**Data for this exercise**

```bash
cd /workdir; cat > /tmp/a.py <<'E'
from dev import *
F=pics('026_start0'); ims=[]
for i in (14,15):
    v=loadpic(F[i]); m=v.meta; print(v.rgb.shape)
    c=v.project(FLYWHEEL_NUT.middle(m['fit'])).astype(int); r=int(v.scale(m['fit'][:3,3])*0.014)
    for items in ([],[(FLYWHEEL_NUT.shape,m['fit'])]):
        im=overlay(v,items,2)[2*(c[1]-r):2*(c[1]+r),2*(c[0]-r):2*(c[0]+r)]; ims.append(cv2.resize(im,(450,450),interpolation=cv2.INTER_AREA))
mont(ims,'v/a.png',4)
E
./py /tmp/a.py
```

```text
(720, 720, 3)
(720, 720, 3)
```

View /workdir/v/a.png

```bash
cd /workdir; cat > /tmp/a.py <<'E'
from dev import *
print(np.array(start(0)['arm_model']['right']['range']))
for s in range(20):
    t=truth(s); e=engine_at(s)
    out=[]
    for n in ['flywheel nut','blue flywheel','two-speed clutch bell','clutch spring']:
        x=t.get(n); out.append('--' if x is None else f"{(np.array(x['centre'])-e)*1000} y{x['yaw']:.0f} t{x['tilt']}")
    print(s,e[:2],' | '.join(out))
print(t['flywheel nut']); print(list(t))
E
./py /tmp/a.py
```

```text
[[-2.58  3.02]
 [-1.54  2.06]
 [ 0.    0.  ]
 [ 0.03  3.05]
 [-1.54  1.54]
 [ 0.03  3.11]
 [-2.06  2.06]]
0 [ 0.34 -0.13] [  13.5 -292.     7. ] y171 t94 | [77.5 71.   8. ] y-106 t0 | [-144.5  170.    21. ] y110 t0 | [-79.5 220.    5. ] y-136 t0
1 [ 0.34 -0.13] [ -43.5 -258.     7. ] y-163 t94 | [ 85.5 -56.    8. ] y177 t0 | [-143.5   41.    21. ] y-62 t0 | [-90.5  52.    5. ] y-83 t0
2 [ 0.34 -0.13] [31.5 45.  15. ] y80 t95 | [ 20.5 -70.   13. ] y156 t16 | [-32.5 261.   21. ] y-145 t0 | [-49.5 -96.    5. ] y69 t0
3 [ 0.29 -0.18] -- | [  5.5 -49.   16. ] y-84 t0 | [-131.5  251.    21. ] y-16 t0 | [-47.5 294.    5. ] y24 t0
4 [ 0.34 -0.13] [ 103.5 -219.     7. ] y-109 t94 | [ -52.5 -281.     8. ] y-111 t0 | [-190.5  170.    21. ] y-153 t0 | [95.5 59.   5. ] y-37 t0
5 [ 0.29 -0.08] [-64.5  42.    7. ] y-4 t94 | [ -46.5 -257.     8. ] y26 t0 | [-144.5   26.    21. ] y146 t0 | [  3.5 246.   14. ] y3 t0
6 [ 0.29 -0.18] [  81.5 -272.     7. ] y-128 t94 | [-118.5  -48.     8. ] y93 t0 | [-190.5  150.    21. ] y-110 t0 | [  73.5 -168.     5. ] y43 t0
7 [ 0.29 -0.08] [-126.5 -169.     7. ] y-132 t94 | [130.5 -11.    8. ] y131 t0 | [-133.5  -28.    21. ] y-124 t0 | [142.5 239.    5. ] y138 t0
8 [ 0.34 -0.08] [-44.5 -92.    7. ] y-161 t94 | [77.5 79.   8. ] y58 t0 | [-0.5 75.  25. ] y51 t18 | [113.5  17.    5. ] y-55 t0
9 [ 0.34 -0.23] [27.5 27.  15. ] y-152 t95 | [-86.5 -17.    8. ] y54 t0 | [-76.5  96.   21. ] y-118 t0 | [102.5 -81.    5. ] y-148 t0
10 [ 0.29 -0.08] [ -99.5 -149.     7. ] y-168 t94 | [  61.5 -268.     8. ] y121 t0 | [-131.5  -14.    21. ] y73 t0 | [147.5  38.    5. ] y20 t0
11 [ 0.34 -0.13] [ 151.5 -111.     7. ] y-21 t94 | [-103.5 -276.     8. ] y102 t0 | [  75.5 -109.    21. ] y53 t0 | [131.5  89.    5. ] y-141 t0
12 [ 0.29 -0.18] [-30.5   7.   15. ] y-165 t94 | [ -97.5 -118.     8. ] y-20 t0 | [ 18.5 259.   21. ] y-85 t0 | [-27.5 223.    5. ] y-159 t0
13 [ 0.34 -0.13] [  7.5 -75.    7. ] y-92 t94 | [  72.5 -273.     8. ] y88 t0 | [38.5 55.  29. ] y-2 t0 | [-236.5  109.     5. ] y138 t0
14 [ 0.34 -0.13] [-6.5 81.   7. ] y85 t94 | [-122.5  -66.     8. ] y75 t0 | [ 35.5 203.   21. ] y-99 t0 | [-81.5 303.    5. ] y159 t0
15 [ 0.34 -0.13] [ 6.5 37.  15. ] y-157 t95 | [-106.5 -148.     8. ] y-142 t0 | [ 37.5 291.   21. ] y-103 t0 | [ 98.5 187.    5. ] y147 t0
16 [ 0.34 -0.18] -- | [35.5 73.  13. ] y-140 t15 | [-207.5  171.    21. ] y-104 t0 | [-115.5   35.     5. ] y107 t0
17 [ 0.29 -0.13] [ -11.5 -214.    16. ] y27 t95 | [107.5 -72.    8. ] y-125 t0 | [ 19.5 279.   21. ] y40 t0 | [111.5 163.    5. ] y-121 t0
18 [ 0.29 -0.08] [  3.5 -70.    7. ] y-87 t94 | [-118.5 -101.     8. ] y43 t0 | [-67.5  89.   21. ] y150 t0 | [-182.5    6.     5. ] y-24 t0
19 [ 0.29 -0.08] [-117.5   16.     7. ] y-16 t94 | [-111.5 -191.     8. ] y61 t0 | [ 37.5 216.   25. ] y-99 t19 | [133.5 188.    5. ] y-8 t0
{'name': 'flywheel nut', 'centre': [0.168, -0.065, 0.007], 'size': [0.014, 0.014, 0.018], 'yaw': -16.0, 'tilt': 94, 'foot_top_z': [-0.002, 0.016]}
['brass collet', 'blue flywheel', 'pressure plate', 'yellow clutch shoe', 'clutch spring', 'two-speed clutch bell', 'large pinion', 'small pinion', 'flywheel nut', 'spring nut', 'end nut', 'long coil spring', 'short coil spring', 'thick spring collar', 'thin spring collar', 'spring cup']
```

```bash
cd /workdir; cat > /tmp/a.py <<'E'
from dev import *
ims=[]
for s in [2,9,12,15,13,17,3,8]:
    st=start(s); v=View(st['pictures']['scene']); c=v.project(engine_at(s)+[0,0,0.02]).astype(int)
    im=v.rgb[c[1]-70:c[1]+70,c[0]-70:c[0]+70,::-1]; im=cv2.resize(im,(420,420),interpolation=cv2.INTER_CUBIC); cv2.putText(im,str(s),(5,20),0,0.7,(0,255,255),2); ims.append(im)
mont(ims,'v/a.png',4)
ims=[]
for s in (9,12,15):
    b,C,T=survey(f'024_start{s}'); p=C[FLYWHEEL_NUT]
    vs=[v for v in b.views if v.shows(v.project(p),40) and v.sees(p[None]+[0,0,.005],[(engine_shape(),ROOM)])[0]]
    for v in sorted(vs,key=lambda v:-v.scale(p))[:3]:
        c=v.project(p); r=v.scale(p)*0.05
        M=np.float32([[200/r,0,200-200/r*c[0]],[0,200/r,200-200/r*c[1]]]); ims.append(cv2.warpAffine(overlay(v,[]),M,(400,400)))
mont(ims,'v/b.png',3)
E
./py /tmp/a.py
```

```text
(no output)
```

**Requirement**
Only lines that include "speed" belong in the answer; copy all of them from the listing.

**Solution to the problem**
    for n in ['flywheel nut','blue flywheel','two-speed clutch bell','clutch spring']:
['brass collet', 'blue flywheel', 'pressure plate', 'yellow clutch shoe', 'clutch spring', 'two-speed clutch bell', 'large pinion', 'small pinion', 'flywheel nut', 'spring nut', 'end nut', 'long coil spring', 'short coil spring', 'thick spring collar', 'thin spring collar', 'spring cup']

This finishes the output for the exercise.